In an interview on the Nobel Prize YouTube channel, Duflo noted that a core tenet of her work is that before you can truly help a community, you have to understand it first. However, this doesn’t mean that each situation is entirely isolated. The Prize-winning MIT professor explained that though her experiments may seem to reveal broad answers, “from this general finding you can extract a lesson that you then tailor to each individual context.” The Prize’s website claims that Duflo and her team’s work has directly aided the education of millions of children in India and has boosted preventative healthcare in numerous countries.
The only other woman to win a Nobel Prize for Economics was Elinor Ostrom, who won the prize in 2009 for research that, according to her website, showed “ordinary people are capable of creating rules and institutions that allow for the sustainable and equitable management of shared resources.” Three years after receiving the prize, Ostrom passed away at 79. This means Duflo is the only living woman to receive the prize, and, at 46, she is the youngest winner ever, regardless of gender.

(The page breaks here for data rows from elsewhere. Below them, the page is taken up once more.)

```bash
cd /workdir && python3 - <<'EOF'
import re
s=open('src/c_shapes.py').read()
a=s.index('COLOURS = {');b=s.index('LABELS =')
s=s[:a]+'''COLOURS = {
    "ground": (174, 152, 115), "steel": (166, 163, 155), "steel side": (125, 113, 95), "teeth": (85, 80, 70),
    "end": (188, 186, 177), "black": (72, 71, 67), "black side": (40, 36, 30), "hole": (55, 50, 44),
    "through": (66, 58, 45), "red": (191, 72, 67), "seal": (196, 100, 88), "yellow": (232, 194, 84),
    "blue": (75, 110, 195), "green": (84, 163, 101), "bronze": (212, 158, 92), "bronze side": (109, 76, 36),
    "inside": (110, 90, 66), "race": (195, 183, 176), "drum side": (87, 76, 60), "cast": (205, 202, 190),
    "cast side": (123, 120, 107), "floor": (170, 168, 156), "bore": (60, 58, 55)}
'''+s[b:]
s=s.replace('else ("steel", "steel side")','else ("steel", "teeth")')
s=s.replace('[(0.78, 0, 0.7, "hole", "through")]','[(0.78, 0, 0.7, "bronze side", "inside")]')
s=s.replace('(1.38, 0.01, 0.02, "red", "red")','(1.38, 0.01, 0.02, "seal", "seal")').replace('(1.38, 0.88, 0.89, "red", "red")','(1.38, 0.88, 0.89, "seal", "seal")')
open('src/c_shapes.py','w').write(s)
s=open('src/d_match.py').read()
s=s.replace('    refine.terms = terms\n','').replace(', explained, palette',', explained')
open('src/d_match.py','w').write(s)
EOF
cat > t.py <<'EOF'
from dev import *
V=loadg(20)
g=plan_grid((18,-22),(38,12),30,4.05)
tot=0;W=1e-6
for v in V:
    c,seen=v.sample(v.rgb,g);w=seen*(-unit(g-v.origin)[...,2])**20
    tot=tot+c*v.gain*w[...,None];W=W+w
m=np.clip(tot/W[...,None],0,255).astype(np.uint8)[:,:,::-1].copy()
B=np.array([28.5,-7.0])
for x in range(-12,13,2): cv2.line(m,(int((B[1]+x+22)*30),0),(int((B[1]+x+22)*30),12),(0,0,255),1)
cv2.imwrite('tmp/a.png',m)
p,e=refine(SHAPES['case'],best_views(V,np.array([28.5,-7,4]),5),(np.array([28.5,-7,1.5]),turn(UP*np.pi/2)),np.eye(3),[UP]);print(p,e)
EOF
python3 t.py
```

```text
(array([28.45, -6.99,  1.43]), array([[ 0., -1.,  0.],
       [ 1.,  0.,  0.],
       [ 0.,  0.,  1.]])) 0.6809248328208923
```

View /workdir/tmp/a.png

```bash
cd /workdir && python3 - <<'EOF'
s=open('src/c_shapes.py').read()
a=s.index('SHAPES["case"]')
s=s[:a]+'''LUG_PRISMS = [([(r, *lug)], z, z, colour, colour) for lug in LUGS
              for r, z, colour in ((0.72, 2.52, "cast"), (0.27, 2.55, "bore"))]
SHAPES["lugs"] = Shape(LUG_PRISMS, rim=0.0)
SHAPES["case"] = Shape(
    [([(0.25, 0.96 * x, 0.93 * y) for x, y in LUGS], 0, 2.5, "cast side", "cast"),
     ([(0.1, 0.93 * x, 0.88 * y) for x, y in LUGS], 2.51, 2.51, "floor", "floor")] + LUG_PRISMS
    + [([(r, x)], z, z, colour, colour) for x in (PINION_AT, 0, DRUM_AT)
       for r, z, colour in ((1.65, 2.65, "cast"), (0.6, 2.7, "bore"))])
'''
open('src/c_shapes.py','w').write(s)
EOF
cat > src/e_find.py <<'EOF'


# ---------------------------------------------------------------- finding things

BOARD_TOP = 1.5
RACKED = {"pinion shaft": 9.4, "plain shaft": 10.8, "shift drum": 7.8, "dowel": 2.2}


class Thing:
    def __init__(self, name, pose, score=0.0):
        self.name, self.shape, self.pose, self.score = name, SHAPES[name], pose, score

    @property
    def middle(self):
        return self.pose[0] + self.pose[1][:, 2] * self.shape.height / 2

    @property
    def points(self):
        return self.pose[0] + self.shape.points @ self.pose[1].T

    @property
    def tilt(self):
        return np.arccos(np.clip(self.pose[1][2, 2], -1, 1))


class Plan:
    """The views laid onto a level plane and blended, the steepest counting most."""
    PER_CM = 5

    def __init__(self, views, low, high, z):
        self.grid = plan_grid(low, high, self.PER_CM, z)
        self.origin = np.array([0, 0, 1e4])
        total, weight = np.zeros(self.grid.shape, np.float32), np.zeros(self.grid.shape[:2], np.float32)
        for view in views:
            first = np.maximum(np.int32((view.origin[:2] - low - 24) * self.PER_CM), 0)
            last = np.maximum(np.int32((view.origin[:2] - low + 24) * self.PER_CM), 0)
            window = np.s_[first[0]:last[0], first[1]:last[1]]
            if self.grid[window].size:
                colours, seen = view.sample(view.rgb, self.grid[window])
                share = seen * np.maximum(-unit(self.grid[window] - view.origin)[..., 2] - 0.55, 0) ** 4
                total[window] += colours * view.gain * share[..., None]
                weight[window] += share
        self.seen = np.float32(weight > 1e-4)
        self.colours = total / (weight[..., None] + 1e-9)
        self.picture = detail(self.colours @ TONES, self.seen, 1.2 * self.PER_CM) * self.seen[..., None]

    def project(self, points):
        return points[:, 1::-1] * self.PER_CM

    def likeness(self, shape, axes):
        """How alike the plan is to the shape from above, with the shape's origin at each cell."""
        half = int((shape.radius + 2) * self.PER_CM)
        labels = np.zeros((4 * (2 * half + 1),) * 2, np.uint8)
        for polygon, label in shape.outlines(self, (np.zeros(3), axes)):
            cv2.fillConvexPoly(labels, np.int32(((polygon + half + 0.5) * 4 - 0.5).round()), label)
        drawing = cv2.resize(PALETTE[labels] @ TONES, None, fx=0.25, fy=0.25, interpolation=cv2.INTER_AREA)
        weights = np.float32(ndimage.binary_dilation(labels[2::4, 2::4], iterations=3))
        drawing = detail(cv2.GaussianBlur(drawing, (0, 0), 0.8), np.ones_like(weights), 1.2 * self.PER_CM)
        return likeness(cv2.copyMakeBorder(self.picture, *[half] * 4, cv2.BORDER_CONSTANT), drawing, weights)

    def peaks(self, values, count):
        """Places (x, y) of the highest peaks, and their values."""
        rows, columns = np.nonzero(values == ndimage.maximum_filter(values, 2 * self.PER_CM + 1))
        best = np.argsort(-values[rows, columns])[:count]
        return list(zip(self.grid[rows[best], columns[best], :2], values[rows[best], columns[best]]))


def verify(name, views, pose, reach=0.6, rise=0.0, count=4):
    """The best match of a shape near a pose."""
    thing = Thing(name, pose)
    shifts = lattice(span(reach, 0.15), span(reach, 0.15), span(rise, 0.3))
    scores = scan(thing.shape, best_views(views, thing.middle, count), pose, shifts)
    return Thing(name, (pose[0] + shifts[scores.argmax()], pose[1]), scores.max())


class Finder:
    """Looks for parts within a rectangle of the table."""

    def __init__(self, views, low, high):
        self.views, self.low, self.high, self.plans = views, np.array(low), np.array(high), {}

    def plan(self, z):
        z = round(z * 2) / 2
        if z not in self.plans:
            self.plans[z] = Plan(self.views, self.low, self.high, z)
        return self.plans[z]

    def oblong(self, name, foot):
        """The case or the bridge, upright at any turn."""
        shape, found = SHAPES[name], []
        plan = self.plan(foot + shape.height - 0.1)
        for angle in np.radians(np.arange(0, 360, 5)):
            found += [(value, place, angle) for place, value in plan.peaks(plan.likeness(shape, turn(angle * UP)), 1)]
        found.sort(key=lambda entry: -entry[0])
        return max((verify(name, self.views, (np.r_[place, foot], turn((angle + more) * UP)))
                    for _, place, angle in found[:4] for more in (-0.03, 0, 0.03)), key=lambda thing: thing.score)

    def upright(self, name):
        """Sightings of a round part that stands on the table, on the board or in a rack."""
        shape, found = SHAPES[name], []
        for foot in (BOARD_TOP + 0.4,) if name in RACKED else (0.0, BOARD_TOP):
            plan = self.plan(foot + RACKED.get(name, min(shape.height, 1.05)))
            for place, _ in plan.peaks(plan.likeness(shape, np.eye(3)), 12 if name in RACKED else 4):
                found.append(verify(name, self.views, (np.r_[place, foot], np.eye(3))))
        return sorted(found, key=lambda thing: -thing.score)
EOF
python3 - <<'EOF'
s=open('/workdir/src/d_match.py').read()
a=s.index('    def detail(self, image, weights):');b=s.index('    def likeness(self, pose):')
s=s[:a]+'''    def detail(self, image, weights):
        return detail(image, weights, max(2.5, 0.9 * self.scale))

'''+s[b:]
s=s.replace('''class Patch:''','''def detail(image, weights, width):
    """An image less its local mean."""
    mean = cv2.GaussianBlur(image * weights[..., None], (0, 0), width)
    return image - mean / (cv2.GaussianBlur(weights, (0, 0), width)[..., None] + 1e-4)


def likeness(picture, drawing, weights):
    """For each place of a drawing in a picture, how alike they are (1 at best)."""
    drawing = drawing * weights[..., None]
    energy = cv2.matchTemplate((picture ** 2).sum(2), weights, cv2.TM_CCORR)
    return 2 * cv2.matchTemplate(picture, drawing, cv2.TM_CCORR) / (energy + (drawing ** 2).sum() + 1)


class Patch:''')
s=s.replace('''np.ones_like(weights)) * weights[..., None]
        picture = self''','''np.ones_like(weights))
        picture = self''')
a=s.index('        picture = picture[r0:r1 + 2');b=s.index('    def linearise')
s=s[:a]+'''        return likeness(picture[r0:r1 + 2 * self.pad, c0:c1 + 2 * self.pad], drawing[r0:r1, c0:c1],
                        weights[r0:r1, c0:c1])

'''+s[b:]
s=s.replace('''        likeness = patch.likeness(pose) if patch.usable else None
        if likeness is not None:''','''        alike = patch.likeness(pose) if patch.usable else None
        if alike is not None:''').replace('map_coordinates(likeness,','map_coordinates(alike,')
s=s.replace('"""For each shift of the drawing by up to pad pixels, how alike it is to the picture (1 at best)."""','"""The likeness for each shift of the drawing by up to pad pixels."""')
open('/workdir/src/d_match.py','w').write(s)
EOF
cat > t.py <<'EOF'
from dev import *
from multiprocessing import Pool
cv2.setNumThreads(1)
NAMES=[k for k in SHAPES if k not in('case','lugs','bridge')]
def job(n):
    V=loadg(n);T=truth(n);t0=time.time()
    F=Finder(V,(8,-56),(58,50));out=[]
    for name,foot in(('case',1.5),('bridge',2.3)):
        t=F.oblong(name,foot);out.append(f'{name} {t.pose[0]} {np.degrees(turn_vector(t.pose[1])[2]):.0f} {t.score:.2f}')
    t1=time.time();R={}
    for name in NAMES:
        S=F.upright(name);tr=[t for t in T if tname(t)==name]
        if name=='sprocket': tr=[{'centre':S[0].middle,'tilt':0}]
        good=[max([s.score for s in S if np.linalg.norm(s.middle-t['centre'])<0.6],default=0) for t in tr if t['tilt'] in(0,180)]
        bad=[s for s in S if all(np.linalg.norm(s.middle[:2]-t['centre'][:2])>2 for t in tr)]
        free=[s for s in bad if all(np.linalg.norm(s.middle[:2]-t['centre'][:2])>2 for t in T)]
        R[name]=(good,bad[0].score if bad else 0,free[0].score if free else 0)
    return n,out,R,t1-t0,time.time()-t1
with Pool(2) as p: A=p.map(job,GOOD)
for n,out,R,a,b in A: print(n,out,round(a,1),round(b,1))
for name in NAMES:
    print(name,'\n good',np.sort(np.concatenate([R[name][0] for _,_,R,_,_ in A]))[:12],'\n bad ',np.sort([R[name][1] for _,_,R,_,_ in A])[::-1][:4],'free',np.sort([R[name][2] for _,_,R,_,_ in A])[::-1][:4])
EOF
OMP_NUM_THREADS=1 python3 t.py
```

Duflo knows that these stats are a bit grim, and she hopes the field changes, starting with the overall tone of the profession. “We need to work on a culture that is more respectful and more acceptable for many women who think that they don’t want to play the games of shouting at each other,” she said. “We need to make progress in showing to younger people that economics is relevant for problems they care about. It’s true for women but it’s also true for minorities”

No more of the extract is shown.